Faculty Spotlight: Dr. Joshua Aprile Shapero

April 7, 2020

Faculty Spotlight: Dr. Joshua Aprile Shapero

Dr. Joshua Aprile Shapero is Assistant Professor in the Department of Anthropology. Dr. Shapero's work focuses on the relationship between human culture and the natural environment, specifically with Ancash Quechua speakers in the Peruvian Andes. 

What region or population of Latin America or Iberia do you study? Why?

I work with Ancash Quechua in central Peruvian Andes, specifically in the community of Huaripampa, in the Cordillera Blanca mountain range, in the department of Ancash. I became interested in the Ancash Quechua language because of its significant difference from Southern (Cuzco/Ayacucho) Quechua, which is often perceived as "pure" or "original" Quechua, and because of the way that the Ancash Quechua language reflects and enables Andean environmental practices and knowledge.

What has been your path to becoming a professor?

After completing my doctoral degree in Linguistic Anthropology at the University of Michigan, I worked for a year as a postdoctoral researcher on a project at the University of Michigan Institute for the Humanities' Humanities Collaboratory, and then for a year as an adjunct instructor in the Department of Anthropology at the College of William & Mary.

What motivates you in your current work/research?

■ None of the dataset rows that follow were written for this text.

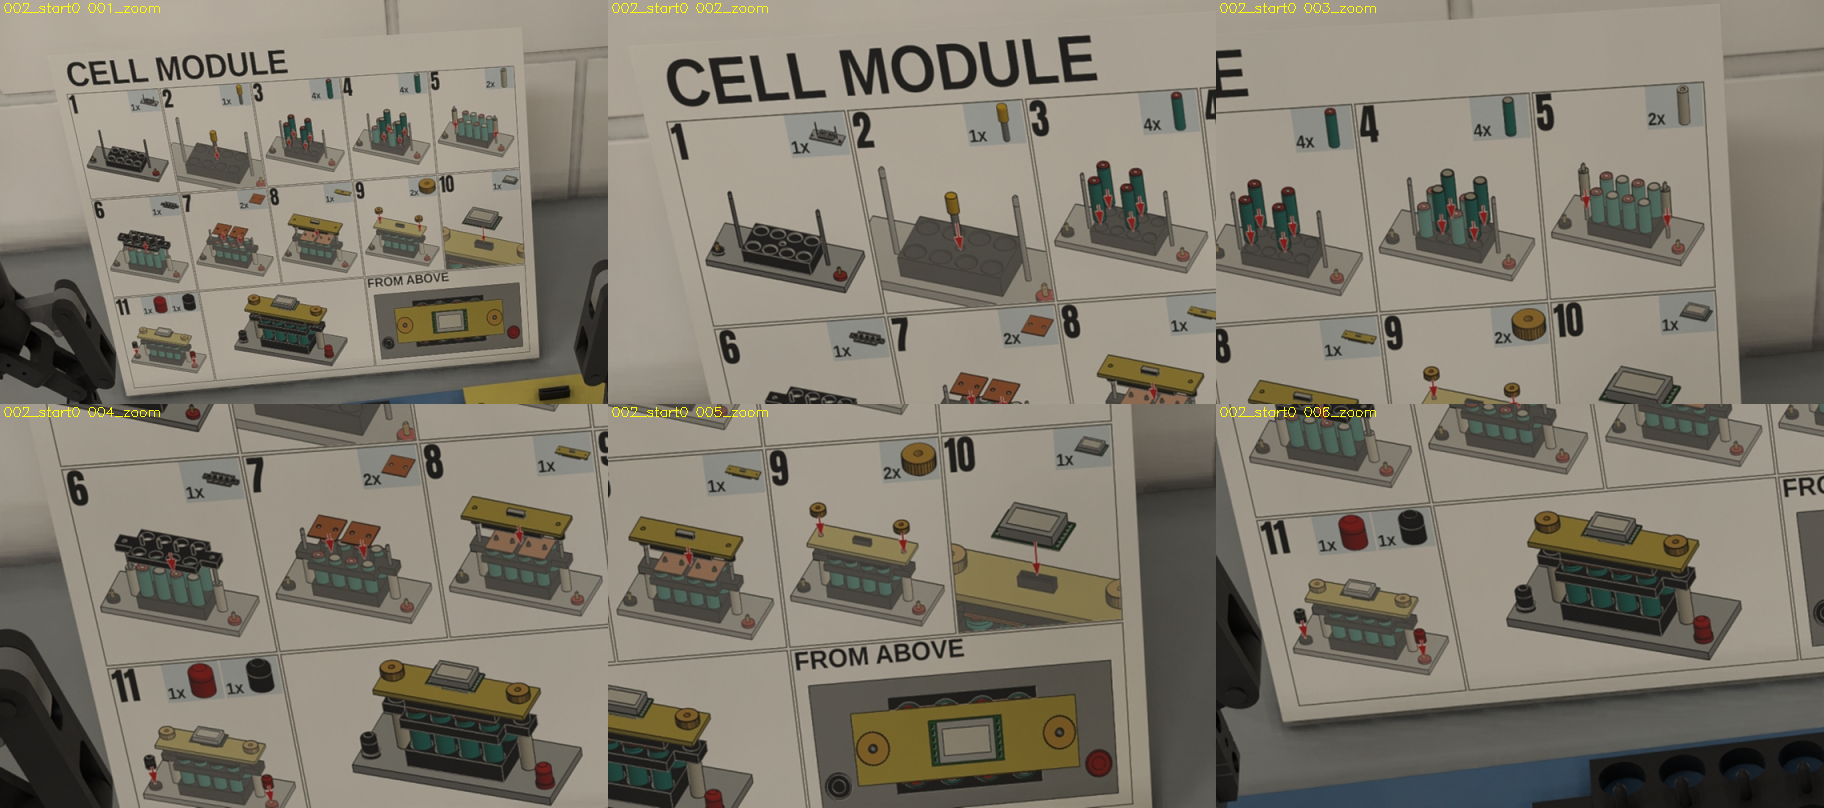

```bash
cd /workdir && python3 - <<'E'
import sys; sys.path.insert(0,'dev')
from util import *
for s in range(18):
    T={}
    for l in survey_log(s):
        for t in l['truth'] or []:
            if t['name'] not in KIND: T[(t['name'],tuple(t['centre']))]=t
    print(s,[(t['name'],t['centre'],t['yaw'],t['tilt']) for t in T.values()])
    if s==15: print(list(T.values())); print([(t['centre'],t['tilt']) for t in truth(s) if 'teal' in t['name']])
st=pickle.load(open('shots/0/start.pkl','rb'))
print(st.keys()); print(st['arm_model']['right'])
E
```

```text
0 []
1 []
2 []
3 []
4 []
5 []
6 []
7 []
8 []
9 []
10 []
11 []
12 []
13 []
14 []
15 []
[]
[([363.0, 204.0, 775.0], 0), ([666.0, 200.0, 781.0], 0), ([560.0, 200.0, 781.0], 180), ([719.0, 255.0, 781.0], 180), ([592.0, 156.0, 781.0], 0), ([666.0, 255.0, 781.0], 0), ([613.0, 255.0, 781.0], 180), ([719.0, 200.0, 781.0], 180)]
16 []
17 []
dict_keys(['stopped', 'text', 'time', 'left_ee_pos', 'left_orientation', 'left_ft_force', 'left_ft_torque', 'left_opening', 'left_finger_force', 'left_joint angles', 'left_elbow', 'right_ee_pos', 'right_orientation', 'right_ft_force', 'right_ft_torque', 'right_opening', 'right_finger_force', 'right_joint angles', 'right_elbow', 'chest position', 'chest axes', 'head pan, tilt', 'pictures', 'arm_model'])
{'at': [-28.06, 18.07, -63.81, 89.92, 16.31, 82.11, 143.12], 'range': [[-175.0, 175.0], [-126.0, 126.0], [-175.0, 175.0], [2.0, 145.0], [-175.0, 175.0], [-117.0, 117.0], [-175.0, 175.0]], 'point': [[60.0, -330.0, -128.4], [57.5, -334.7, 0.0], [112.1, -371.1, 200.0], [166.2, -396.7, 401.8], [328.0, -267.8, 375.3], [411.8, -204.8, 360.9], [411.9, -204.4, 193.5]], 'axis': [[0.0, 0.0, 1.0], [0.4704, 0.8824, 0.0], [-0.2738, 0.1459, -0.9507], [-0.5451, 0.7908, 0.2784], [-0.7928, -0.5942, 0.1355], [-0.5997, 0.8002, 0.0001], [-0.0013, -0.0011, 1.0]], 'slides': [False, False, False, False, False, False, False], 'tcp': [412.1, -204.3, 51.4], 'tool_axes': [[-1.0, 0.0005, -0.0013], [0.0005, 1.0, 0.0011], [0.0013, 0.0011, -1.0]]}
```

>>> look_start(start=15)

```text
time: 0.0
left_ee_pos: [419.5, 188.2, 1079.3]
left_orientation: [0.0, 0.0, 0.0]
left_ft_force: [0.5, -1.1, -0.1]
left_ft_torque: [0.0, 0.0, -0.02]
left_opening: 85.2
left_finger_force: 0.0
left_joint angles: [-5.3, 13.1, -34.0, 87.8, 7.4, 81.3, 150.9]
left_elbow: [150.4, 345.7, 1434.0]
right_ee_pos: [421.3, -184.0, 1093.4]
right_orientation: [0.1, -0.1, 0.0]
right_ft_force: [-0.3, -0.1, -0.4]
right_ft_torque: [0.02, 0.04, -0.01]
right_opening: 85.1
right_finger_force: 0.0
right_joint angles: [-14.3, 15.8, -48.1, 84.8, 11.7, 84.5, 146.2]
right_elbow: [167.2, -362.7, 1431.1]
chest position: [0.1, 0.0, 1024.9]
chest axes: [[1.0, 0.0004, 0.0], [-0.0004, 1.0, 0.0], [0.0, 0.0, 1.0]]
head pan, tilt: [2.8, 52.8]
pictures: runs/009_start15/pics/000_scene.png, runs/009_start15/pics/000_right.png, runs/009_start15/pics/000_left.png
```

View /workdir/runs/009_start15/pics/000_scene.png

My current research is motivated by a push towards understanding why humans in different times and places orient to the world around them in such different ways, and towards understanding the real stakes of such differences. For example, we may think of the world as neatly divided into pristine, natural spaces and interrupted unnatural spaces, we may view landscapes as societies of living beings, many of whom may be ancestors, or we may approach the environment as a collection of resources that ultimately must be evaluated in economic terms. My current research hopes to show that these differences are not merely a matter of arbitrary symbols, historical accident, local color, social convention, or the rationalization of material preoccupations, but rather are intimately bound up with other dimensions of human life that are usually thought of us as quite separate from our views on the environment. I am most interested in the dimensions of abstract cognitive habits such as spatial processing, the grammatical patterns of language, and the spatiality of the habitual routines that shape social life. All of these are variable across cultures, and the aims of my research are to trace these differences onto the topography of environmental thought and to identify the places of practical consequence that emerge on the resulting map.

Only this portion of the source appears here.